But first, let’s talk a little bit about our favorite bird, how to choose the best chicken and why chicken is great for a Keto diet.

How to Choose the Best Chicken

It’s always good to pick an organic, grain-fed, antiobiotic-free chicken from a locally sourced farmer — that will ensure the quality of the meat. Yes, you might pay a little more, but it is so worth it. To save money, it’s a good idea to buy whole chickens and do the butchering yourself. Look for a plump (not too large) whole chicken, with a rounded breast and more breast than leg. 

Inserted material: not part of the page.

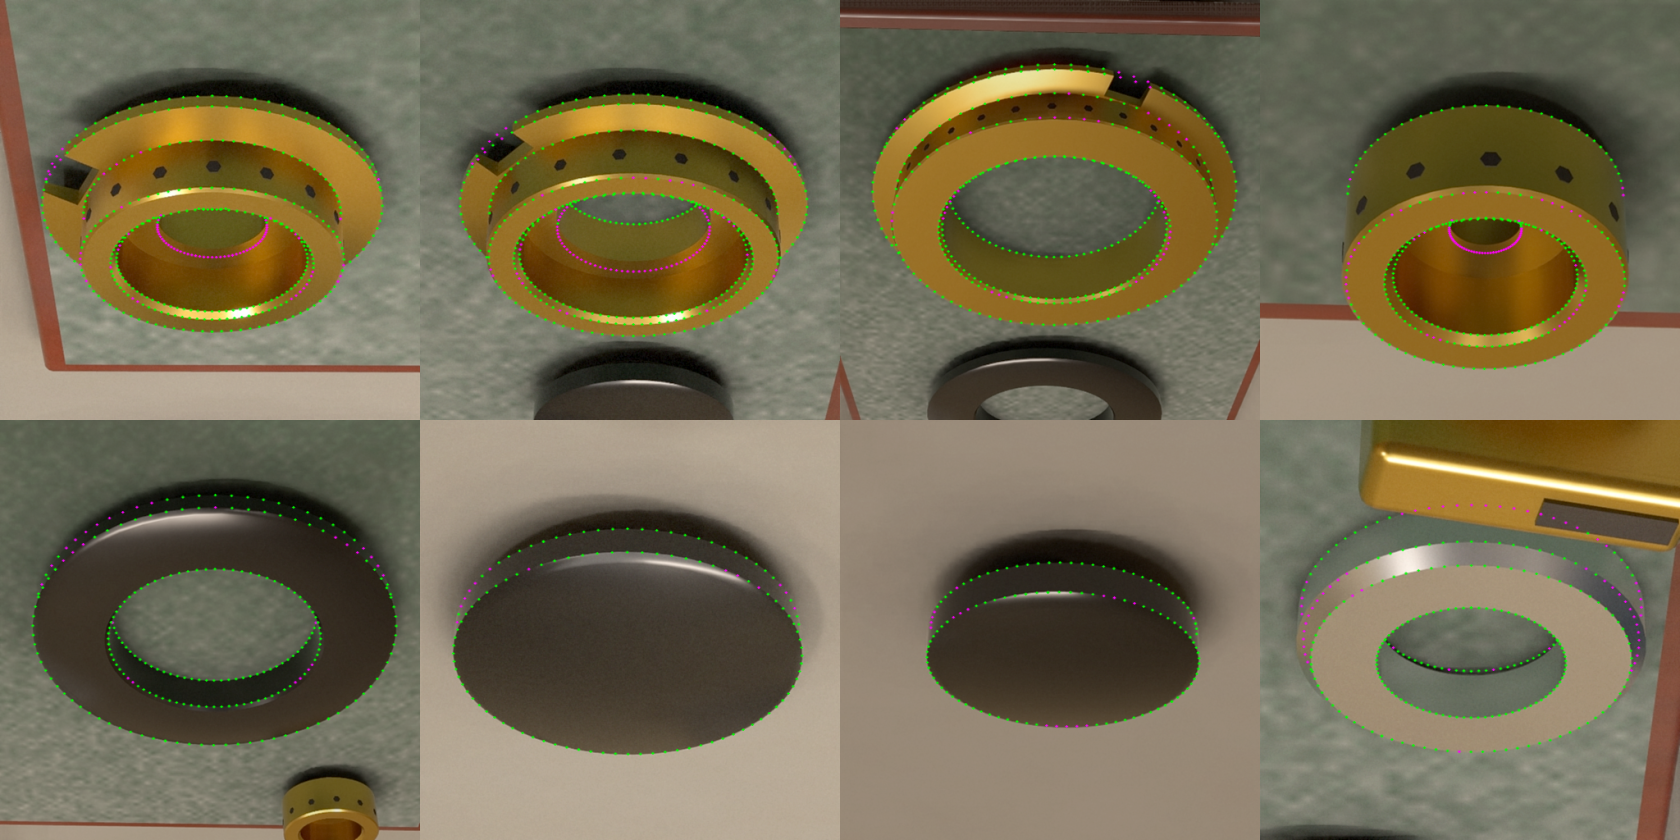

When I’m choosing chickens, I always look for the best sale date and make sure the chicken isn’t going to expire anytime soon. This is another reason why you only want to buy from reputable stores or direct from farmers. I love buying my chicken from the local Farmer’s market because I know it didn’t take as long to get there and is much fresher and firmer than storebought. If you press against the breastbone and it is pliable, you know the chicken is young and will be much more tender and juicer. 

Smaller chickens are usually better as well. If you’ve noticed, the size of chickens has increased quite a bit in the past decade at the grocery store, but this isn’t a good thing. Today’s chicken farmers use advanced feeding techniques and keep producing bigger birds, but this isn’t a healthy trend. 

Why Chicken is Great for Keto

Chicken can still be an amazing choice for Keto as it is a good source of protein with many taste profile choices. It is relatively affordable and easy to find and is a versatile choice to have on hand. From chicken wings to thighs, to chicken curries, the possibilities are endless! We’ve got a lot of really great chicken recipes here, so you’ll never get bored. It tastes great roasted, baked, in soups and salads, pairs well with bacon and kids love it. 

In our family, we even grow our own chickens (the best way to know where they come from) and enjoy eating these amazing recipes all the time. 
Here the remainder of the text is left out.